Monday, April 06, 2015

Three Little Words Should Propel the Pro-Life Movement

In this article, Brian Fisher of Online for Life discusses what the resurrection of Jesus means for the pro-life movement. He writes:

The celebration of Easter is the recognition that Christ has overcome death. It’s fear is removed, it’s sting destroyed...Every time life wins, the gospel of Jesus is reaffirmed and God is glorified.

Enjoy!

Stand firm in Christ,
Chase

Saturday, April 04, 2015

Walking with God through Pain and Suffering

Chapter Fifteen: Thinking, Thanking, Loving

Of all the sufferers in the Bible, Paul would have to be among those who suffered most.  Laboring and toiling without sleep, constantly moving, experiencing cold and nakedness, hunger and thirst, three times beaten with rods, stoned once, three times shipwrecked including an entire night and day on the open sea, and five times flogged with 39 lashes.  How did he handle it all?

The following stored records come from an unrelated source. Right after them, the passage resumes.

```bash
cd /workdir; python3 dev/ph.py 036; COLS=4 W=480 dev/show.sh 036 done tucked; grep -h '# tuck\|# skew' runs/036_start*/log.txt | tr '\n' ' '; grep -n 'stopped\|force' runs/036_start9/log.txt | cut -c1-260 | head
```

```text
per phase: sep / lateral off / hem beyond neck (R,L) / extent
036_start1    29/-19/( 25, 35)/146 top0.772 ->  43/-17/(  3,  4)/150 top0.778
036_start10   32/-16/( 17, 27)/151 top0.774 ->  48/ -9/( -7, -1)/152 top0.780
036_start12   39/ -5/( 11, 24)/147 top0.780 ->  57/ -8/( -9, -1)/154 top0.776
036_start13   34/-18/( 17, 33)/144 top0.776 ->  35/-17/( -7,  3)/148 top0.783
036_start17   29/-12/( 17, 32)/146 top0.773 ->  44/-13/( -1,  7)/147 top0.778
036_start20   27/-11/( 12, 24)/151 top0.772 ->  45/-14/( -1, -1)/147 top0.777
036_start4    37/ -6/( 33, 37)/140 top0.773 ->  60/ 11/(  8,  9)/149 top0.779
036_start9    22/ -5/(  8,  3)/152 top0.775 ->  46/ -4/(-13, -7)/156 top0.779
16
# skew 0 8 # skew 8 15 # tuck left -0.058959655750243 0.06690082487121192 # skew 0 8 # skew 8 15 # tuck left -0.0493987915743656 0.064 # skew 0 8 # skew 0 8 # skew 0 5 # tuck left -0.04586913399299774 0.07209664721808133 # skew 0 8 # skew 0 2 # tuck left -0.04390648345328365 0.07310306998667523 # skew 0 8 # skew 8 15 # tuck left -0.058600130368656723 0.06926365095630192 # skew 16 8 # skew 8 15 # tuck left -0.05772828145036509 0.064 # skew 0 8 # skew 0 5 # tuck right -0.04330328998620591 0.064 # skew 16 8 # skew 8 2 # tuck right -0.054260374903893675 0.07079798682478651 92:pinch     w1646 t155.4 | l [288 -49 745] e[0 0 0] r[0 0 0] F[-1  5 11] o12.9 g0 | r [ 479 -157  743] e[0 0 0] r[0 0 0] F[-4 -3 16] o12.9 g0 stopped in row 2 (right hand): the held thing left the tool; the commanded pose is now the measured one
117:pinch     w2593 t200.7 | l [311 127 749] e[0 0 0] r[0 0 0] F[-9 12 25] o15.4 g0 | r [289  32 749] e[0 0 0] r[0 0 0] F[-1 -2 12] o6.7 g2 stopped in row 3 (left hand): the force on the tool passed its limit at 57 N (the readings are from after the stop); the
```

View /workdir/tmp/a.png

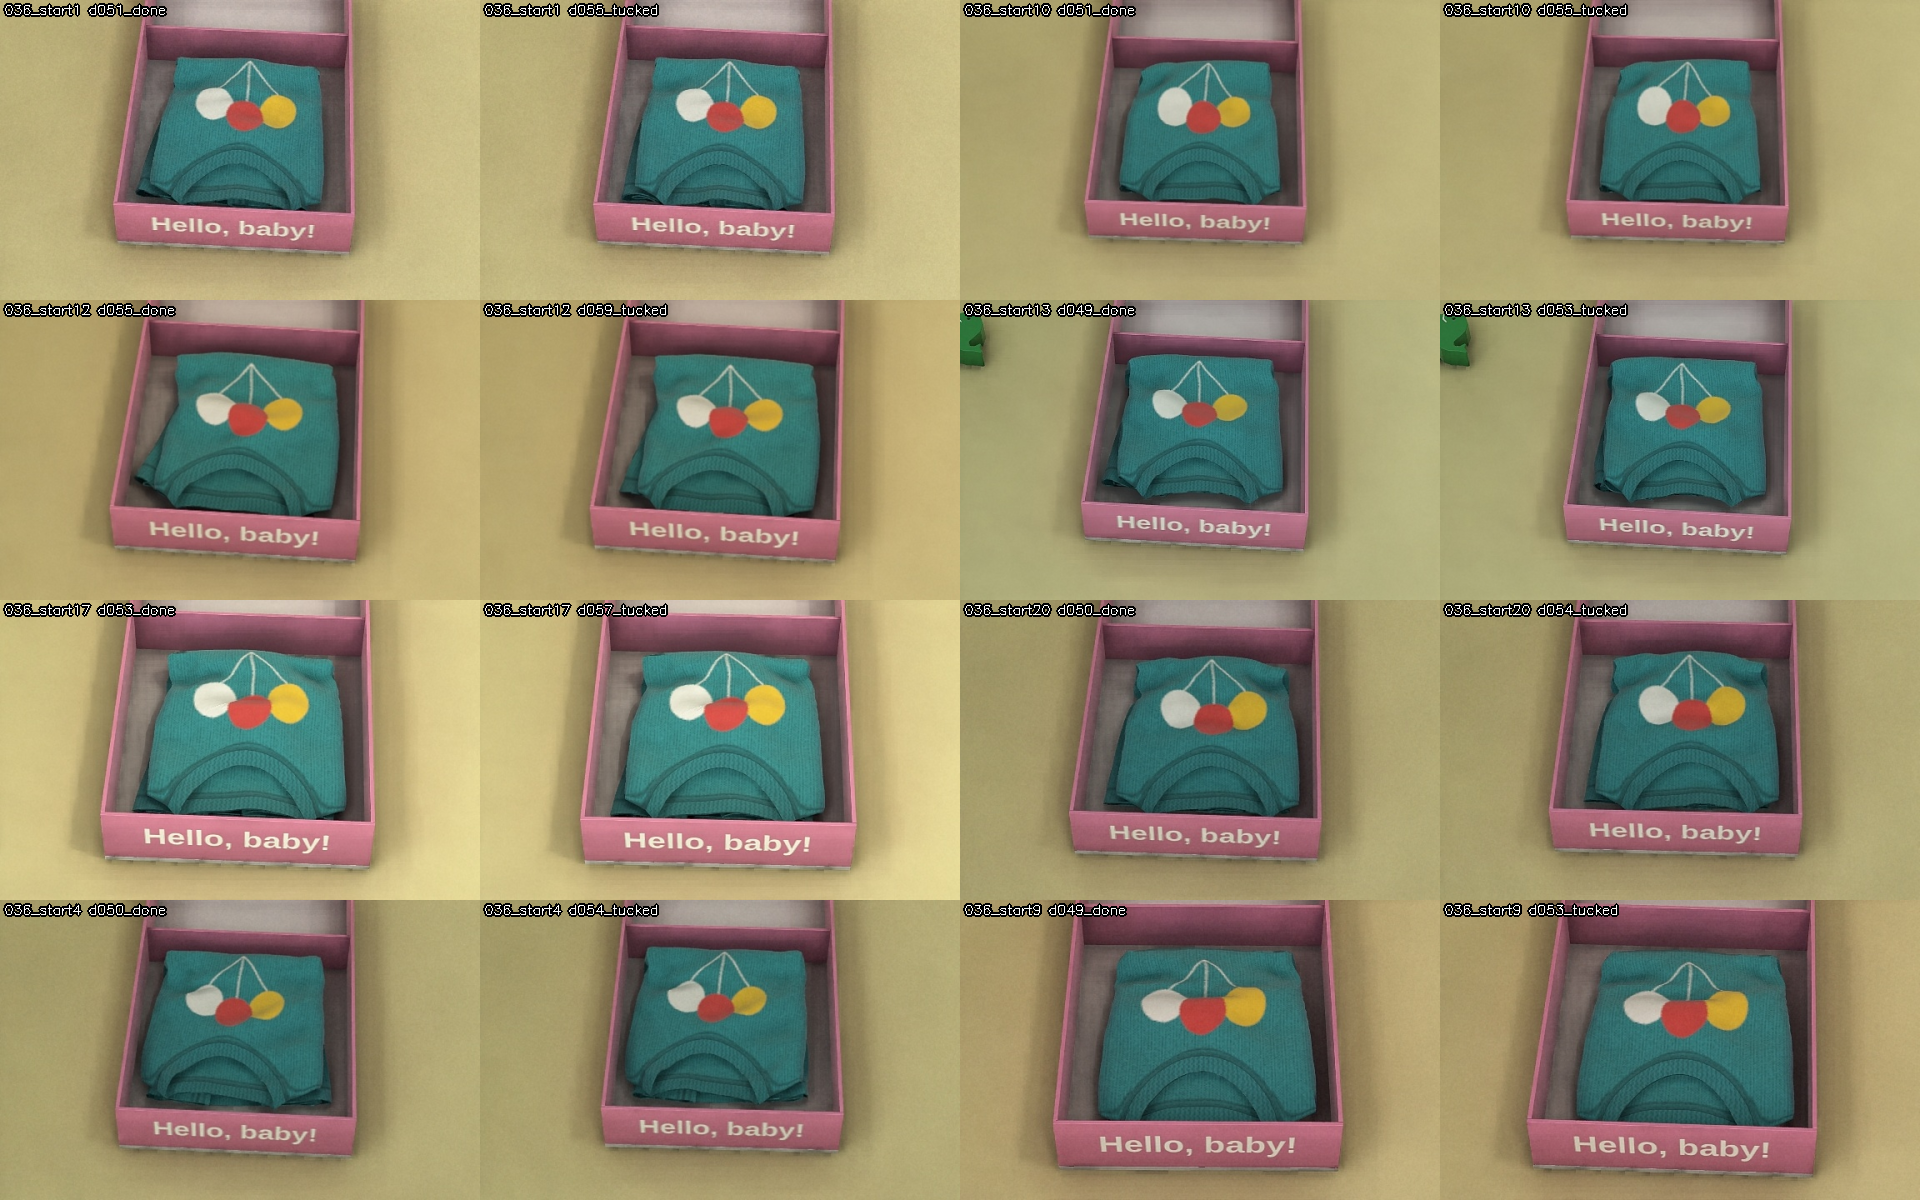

He told the Corinthians that we learn not to rely on ourselves, but on God.  He told the Phillipians not to be anxious, to present God with our requests with thanksgiving, to think about what is true, noble, right, pure, lovely and admirable, and that he learned to be content whatever the circumstances.  In these the peace of God will guard our hearts and minds.  What is this peace?  First, it is an inner calm and equilibrium that does not come naturally, but which we must learn.  Next, it is not an absence of fear, but the presence of God.  Today, in order to overcome anxiety or fear, the purveyors of peace talk about controlling your thoughts and removing negative ones.  But that is really only refusing to face the facts and will not provide lasting peace.  When things are not all right, it is not positive thinking or willpower that carries us, it is the assurance of the solid foundation that ultimately, everything will be alright.  So how does one learn how to find this peace?

Experiencing the peace that passes understanding begins with the discipline of thinking.  When Paul says to think about what is true, noble, right, etc., he is not referring to relaxation, visualization or thought-control techniques such as can be found in any bookstore or self-help website.  These will never deal with the big questions: Where did I come from?  Why am I here?  What should I be doing?  Where am I going?  But why don’t today’s resources tell you to think deeply about life?  Because Western secular society operates without any answers to these questions.  So the only answer that they can provide is to not think about everything, but to relax and find experiences that give you pleasure.  Think about it!  Christian peace comes not from thinking less, but from thinking more.  Paul uses the word logizdomai, which means “to reckon”, to tell us to reckon our present sufferings as not worth comparing to the glory that shall be revealed.

Think about doctrine.  But how will that help?  Think.  Is Jesus the only Son of God?  Did he come to earth, die, rise and go to the right hand of God?  Did he suffer so one day you won’t have to?  If these are true, then that is all the comfort you need.  If not, then the only happiness you will ever know is what you can get in the 70 or so years you may have.  If you lose your happiness to some trouble, it is gone forever.  So either this is as good as it gets or Jesus is on the throne ruling all things.  So if you need peace, start thinking.  Think about who God is, what he has done, who you are in Christ and the future he has prepared for you.  Count it, add it up and let the glory of gospel salvation sink in.  Your bad things will turn out for good, your good things cannot be taken away, and the best is yet to come.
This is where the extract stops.